Updated 07 Dec, 2016 02:45pm

Supreme Court focus remains on Maryam Nawaz's expenditures

Focus remained on Maryam Nawaz's finances and expenditures in the Supreme Court on Wednesday as the hearing of the Panamagate case resumed.

Chief Justice Anwar Zaheer Jamali was presiding over a five-member bench of the apex court hearing the case when Justice Sheikh Azmat Saeed asked, "How are Maryam Nawaz's expenditures covered?"

Justice Saeed said that according to tax return records, Maryam Nawaz's taxable income is zero. He added that the prime minister's daughter has no job or source of income.

"The sources of her finance are gifts that she received from her brothers and her father and agriculture," Justice Azmat added.

"In her tax returns, Maryam has stated her income as Rs21million while her travel costs are Rs35million," Justice Azmat said.

During the hearing, Justice Azmat told Salman Aslam Butt, Prime Minister Nawaz Sharif's counsel, that his arguments so far had not helped resolve whether or not Maryam Nawaz was a dependent of the premier.

Justice Azmat inquired after the 43-kanal agricultural land in Mansehra district, which is worth Rs243 million and was declared under the name of Maryam Nawaz by the prime minister in his 2011-12 income tax returns.

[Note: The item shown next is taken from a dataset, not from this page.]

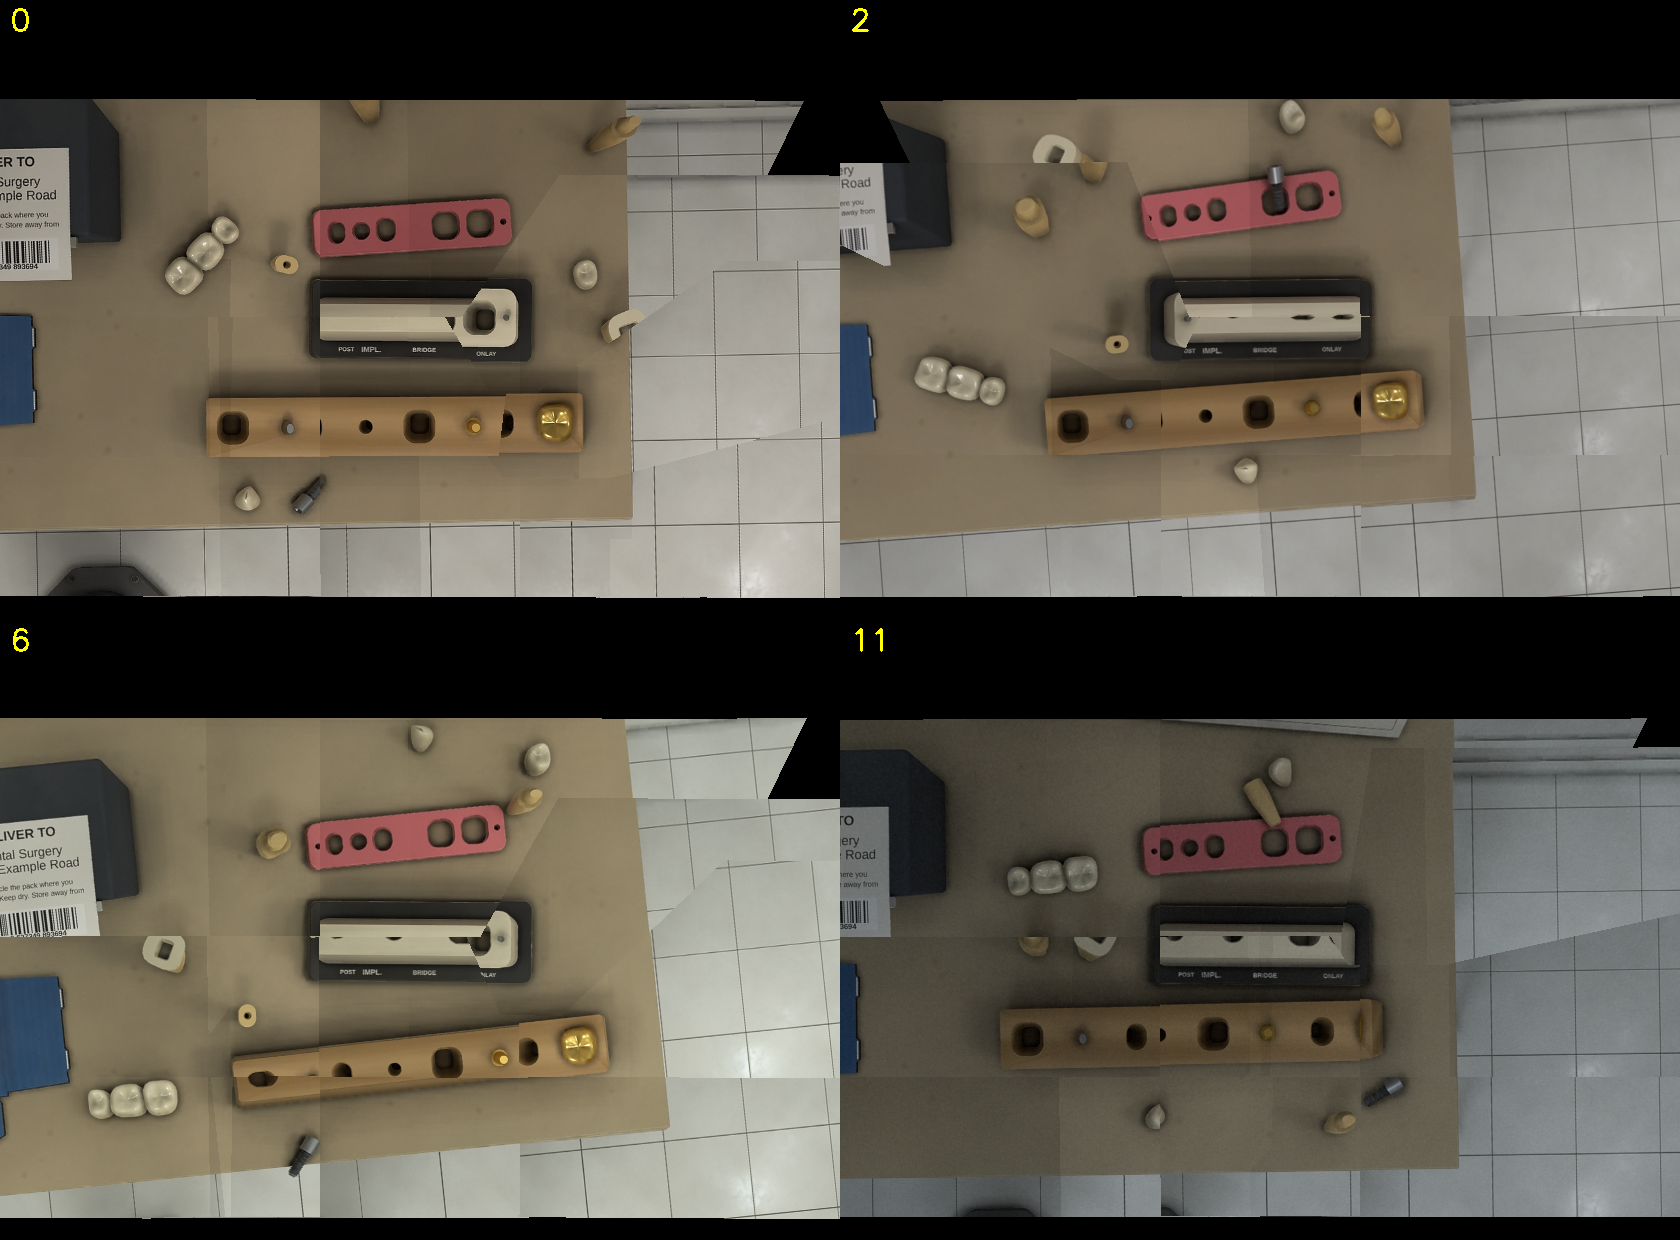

"When did Maryam Nawaz give the prime minister money for the land?" Justice Azmat asked.

Salman Butt told the apex court that the land was bought on April 19, 2011. He said that the prime minister had given the money for the land as a gift to his daughter, who later returned the amount to him in the form of the land.

During yesterday's hearing, Salman Butt, referring to the 2011-12 income tax returns of the prime minister, said his client had to declare the purchase of the agricultural land in the name of his daughter because there was no separate column in the tax returns for independent children.

But mentioning her name in column 12 of the tax returns, Butt had argued, did not mean that she was her father’s dependant. The system would have not accepted the returns had the prime minister concealed the property because it was electronic filing, he explained.

The apex court then asked the counsel to consult with their clients whether they would prefer a commission to be formed to probe the case further or to have the court make decisions.

The hearing was subsequently adjourned to Dec 9.